SAP AG unveiled software for business intelligence and analytics, areas that are becoming integral to the strategy of the German enterprise software company.
SAP plans to unveil the products at its SAPPHIRE show, which kicks off in Orlando, said Leo Apotheker, co-CEO of SAP, who discussed the products at a meeting with members of the press in New York.
One product is a business analytics search tool called SAP BusinessObjects Explorer that Apotheker likened to an “iTunes” for business analytics that allows any business user to search and find business analytics information very quickly, he said.
The other application, called Constellation, combines social networking and business intelligence and “helps people work together in a very seamless way,” Apotheker said. He did not give many specifics about the product but said it is a “social application” that “links back into the business suite.”
SAP BusinessObjects Explorer is a product of the company's purchase of Business Objects SA in late 2007. The product combines a memory database, a custom-built search engine and a user interface that is similar to the interface of Apple's iTunes software and is designed to make it easy to search for business analytics information, he said.
“Even SAP can be cool,” Apotheker said, joking about the iTunes comparison, before describing the product. “It enables you to do one very important thing: You can look at any quantity of data — we're talking about terabytes, hundreds of terabytes — and get an answer in less than a second in normal language,” he said.
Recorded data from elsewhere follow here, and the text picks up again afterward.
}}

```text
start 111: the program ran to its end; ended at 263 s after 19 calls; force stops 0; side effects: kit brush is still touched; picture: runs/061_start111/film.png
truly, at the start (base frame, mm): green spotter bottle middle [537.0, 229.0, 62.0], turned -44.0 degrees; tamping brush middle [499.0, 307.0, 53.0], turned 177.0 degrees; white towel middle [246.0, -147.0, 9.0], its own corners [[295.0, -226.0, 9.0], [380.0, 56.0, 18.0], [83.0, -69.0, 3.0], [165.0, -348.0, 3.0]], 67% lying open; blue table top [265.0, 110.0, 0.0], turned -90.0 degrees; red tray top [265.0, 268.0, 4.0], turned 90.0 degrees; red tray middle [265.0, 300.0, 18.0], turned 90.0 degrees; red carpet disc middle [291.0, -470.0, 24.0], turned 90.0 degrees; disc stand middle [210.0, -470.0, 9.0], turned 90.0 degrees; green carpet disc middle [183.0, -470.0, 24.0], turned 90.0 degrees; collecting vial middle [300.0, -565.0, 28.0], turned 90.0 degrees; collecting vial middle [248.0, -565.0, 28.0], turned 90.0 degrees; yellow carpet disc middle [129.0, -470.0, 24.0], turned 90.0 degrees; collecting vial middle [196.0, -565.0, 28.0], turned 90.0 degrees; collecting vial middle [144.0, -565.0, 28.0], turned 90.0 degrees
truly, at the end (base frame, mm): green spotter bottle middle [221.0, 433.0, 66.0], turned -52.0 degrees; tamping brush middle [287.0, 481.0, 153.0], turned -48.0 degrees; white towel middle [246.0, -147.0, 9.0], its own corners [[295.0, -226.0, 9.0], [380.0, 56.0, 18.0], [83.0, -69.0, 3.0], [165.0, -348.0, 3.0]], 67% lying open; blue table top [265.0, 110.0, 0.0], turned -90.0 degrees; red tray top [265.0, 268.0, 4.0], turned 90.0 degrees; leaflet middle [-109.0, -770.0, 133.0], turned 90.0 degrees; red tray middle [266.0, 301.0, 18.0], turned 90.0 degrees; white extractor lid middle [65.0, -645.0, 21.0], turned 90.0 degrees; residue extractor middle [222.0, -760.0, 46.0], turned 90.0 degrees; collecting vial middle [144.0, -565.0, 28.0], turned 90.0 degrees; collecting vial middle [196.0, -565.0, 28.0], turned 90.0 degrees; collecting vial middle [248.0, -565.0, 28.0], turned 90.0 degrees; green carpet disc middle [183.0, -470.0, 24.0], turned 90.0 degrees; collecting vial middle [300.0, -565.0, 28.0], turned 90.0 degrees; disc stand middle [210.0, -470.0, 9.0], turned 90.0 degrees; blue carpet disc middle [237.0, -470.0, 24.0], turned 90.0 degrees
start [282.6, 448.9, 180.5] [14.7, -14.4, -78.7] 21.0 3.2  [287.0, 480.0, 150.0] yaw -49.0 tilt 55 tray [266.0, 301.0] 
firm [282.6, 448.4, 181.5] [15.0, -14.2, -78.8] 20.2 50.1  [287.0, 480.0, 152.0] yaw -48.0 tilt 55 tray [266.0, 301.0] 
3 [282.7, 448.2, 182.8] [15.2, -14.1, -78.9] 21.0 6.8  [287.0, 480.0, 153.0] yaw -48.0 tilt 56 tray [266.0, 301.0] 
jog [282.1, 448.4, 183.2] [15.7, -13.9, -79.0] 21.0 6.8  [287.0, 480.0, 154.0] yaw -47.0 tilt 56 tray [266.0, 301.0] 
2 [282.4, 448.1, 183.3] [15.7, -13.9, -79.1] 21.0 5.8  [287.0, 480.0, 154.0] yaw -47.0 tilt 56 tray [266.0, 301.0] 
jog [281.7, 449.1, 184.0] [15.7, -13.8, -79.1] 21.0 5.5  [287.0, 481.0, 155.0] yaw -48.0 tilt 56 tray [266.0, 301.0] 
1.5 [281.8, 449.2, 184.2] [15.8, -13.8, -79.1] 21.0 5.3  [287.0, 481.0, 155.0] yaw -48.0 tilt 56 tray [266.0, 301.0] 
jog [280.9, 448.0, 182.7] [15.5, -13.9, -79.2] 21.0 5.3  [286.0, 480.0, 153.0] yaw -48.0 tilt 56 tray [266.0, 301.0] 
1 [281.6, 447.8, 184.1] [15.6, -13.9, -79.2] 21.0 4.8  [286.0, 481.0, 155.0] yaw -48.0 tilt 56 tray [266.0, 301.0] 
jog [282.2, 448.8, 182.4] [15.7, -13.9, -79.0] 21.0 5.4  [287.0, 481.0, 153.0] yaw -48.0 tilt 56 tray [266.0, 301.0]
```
Business intelligence and analytics are becoming an increasingly important part of SAP's overall business, particularly since the purchase of Business Objects, Apotheker said. He said that while many people still think of SAP as mainly an ERP company, ERP “is not our biggest moneymaker” and accounts for only a small percentage of SAP's revenue.
“I believe business intelligence is a true game-changer, provided you make it accessible to the common human being,” he said.
Apotheker's appearance comes as he is about to take over as sole CEO of SAP. His colleague and co-CEO, Henning Kagermann, who Apotheker congratulated for his service, is stepping down next week.
In addition to giving a SAPPHIRE preview, Apotheker addressed a range of other topics. Among other things, he defended SAP's enterprise support policy and commented on the current economic recession.
Regarding the former subject, he took a shot at SAP competitor Salesforce.com Inc.'s enterprise support policy. Salesforce.com CEO Marc Benioff has warned of vendor lock-in with enterprise support and said customers should not pay for it.
“Someone thinks enterprise support shouldn't be paid because it's a lock-in — that's a bloody joke,” Apotheker said. He said that SAP's 86,000 global customers have a choice about whether they want to pay for enterprise support.
Apotheker acknowledged that SAP derives a significant amount of recurring revenue from its support offerings, but he said the company has committed to making it a good value for customers.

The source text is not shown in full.